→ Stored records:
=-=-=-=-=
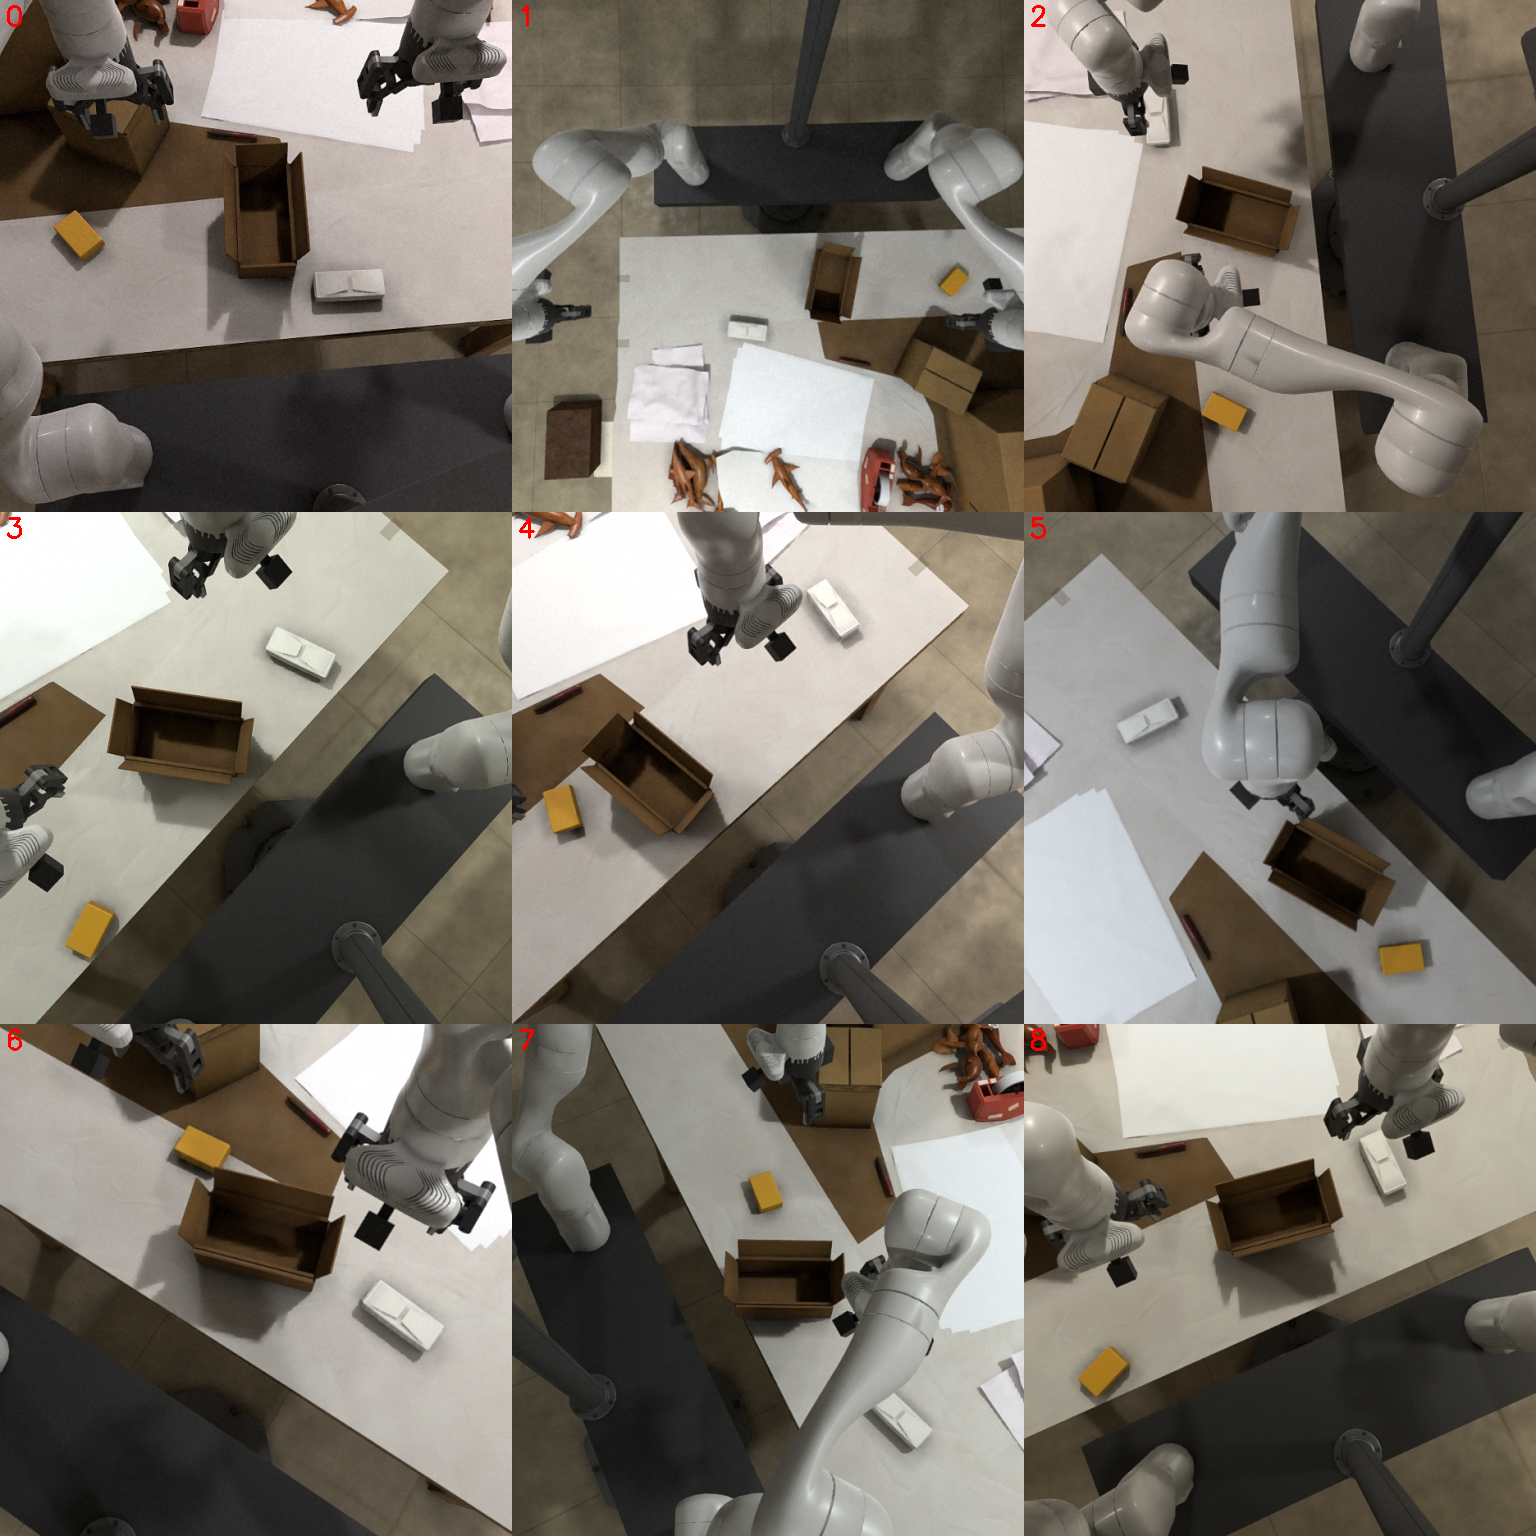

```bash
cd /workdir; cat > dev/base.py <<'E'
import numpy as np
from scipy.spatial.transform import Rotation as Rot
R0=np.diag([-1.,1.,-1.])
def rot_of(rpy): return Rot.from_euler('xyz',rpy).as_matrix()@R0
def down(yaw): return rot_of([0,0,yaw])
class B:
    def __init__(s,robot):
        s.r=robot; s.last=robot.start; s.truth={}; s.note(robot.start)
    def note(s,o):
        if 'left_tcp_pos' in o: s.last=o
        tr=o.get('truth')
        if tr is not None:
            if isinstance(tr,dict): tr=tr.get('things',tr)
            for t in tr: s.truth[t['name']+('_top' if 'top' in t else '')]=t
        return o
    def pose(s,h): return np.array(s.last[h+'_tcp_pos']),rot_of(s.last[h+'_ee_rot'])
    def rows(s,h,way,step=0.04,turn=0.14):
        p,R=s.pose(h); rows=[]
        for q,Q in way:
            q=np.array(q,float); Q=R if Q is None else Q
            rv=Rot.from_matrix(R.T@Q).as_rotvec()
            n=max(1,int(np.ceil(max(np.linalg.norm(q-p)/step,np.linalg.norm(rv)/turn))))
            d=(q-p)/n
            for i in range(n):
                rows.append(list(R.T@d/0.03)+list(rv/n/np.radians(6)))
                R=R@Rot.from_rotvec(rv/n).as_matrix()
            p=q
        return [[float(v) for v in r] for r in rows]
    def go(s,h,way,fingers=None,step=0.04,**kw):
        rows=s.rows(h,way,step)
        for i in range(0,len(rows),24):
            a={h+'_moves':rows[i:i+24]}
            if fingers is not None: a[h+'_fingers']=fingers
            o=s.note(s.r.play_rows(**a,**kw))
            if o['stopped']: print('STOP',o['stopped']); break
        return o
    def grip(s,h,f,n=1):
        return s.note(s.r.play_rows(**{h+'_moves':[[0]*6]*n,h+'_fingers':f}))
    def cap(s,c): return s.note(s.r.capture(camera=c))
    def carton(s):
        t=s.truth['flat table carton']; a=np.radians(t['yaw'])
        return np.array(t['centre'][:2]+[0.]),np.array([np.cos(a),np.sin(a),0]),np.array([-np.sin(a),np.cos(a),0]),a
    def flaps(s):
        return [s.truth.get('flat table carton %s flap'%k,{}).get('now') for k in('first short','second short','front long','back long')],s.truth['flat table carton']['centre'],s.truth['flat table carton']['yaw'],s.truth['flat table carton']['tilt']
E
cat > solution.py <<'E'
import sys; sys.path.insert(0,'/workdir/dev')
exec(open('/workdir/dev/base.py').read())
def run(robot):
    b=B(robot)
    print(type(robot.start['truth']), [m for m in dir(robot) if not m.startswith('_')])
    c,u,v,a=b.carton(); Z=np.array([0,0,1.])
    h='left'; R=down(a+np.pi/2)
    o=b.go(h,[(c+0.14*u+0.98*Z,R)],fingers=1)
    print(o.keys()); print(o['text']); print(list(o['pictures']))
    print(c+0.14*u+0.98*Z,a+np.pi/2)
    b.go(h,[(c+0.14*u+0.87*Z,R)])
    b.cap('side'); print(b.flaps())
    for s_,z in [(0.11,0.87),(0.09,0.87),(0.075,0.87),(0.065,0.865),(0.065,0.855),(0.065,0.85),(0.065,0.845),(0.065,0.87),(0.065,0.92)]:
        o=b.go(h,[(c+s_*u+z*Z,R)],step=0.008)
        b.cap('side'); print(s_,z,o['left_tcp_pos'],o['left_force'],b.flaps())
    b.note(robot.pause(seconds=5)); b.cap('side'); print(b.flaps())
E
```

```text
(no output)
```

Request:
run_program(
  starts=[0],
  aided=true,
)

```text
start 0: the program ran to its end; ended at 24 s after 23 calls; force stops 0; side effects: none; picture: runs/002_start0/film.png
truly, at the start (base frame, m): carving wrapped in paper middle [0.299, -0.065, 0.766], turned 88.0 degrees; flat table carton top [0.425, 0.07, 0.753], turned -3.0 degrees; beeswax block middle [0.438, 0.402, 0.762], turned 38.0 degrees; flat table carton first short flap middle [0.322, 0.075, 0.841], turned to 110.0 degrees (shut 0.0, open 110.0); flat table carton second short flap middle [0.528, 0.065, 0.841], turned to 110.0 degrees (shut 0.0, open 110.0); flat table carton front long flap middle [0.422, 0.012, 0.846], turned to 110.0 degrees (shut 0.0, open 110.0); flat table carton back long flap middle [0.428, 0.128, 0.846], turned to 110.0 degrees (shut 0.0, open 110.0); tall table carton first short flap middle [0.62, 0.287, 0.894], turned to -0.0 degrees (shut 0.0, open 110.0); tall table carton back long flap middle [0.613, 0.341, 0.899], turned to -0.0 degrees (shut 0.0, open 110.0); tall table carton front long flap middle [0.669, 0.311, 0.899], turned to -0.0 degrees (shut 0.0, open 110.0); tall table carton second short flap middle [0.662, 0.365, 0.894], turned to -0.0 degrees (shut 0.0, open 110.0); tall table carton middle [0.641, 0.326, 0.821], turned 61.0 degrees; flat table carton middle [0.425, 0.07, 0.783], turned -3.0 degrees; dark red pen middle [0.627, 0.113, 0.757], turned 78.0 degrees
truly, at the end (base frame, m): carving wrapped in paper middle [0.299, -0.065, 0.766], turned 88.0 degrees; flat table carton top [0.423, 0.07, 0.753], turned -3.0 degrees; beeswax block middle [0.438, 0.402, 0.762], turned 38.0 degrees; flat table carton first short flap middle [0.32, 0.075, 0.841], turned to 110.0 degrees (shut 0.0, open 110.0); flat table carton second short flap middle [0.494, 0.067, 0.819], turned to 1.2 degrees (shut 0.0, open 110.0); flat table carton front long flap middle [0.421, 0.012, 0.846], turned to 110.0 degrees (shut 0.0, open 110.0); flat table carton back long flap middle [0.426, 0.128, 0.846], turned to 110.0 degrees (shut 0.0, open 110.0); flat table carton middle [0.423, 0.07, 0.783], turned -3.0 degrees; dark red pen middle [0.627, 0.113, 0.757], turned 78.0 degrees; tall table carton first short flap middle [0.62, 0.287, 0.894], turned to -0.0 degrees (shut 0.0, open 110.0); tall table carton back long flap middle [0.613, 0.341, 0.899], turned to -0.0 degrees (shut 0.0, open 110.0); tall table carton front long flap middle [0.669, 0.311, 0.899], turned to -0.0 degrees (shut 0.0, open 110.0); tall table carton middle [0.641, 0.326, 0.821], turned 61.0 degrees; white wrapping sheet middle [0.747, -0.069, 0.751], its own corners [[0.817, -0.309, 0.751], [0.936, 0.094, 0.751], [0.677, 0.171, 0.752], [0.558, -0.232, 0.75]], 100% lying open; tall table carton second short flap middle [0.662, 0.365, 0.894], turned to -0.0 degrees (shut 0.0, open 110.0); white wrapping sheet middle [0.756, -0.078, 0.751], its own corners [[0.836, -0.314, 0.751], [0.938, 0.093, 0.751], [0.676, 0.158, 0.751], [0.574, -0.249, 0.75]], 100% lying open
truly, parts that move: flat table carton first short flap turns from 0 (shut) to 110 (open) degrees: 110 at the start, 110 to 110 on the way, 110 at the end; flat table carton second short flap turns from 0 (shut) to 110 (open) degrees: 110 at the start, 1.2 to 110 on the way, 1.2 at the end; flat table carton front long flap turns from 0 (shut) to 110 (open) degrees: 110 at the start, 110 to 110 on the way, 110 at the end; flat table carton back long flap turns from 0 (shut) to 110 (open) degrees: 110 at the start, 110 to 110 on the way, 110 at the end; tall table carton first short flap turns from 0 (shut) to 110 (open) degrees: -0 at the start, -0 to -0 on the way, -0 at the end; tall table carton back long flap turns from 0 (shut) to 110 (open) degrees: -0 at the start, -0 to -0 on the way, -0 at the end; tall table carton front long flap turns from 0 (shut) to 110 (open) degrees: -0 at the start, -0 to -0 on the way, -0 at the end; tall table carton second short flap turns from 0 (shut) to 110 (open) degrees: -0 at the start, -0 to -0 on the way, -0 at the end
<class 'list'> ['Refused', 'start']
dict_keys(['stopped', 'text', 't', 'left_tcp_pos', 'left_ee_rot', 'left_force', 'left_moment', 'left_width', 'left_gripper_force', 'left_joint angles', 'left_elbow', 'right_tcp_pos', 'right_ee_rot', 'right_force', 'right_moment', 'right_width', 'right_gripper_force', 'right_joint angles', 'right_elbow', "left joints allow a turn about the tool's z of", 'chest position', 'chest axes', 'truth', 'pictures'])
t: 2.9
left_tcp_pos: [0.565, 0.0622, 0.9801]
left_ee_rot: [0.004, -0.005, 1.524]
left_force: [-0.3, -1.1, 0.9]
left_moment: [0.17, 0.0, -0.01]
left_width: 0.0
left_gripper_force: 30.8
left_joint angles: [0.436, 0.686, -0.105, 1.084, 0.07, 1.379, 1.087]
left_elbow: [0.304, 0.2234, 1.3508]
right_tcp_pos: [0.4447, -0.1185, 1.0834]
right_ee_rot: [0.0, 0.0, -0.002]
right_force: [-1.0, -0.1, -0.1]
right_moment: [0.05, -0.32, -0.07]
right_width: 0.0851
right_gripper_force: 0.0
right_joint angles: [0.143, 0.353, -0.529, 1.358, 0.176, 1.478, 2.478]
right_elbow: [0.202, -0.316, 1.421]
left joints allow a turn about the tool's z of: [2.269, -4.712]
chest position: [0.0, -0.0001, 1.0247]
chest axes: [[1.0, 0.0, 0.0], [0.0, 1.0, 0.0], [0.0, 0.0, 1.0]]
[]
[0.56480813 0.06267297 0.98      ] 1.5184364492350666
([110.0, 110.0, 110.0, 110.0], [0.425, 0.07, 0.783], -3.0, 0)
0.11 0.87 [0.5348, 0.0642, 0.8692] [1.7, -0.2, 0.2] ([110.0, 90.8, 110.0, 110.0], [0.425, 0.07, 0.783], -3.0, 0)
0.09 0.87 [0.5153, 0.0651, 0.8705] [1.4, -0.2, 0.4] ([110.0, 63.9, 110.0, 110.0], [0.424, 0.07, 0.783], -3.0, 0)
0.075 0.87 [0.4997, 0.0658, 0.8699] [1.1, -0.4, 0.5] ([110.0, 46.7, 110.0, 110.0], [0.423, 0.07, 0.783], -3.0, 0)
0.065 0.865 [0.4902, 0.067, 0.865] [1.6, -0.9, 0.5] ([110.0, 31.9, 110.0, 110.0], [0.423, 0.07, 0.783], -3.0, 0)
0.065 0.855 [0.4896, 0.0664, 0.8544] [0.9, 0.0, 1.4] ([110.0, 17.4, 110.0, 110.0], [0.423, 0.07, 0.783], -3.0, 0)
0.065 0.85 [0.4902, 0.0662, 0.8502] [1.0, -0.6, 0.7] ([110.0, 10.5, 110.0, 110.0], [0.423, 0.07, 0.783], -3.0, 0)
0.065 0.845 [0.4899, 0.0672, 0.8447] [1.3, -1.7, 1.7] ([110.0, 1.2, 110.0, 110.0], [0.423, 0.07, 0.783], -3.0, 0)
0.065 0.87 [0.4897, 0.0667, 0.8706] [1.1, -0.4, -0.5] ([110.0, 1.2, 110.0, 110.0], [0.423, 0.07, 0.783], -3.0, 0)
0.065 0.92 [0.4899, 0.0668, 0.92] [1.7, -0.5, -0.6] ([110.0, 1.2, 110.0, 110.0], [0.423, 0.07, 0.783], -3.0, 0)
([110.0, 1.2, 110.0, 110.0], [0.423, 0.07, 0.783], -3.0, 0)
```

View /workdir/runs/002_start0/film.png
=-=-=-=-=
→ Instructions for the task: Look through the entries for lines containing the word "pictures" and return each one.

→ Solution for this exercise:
    print(o.keys()); print(o['text']); print(list(o['pictures']))
dict_keys(['stopped', 'text', 't', 'left_tcp_pos', 'left_ee_rot', 'left_force', 'left_moment', 'left_width', 'left_gripper_force', 'left_joint angles', 'left_elbow', 'right_tcp_pos', 'right_ee_rot', 'right_force', 'right_moment', 'right_width', 'right_gripper_force', 'right_joint angles', 'right_elbow', "left joints allow a turn about the tool's z of", 'chest position', 'chest axes', 'truth', 'pictures'])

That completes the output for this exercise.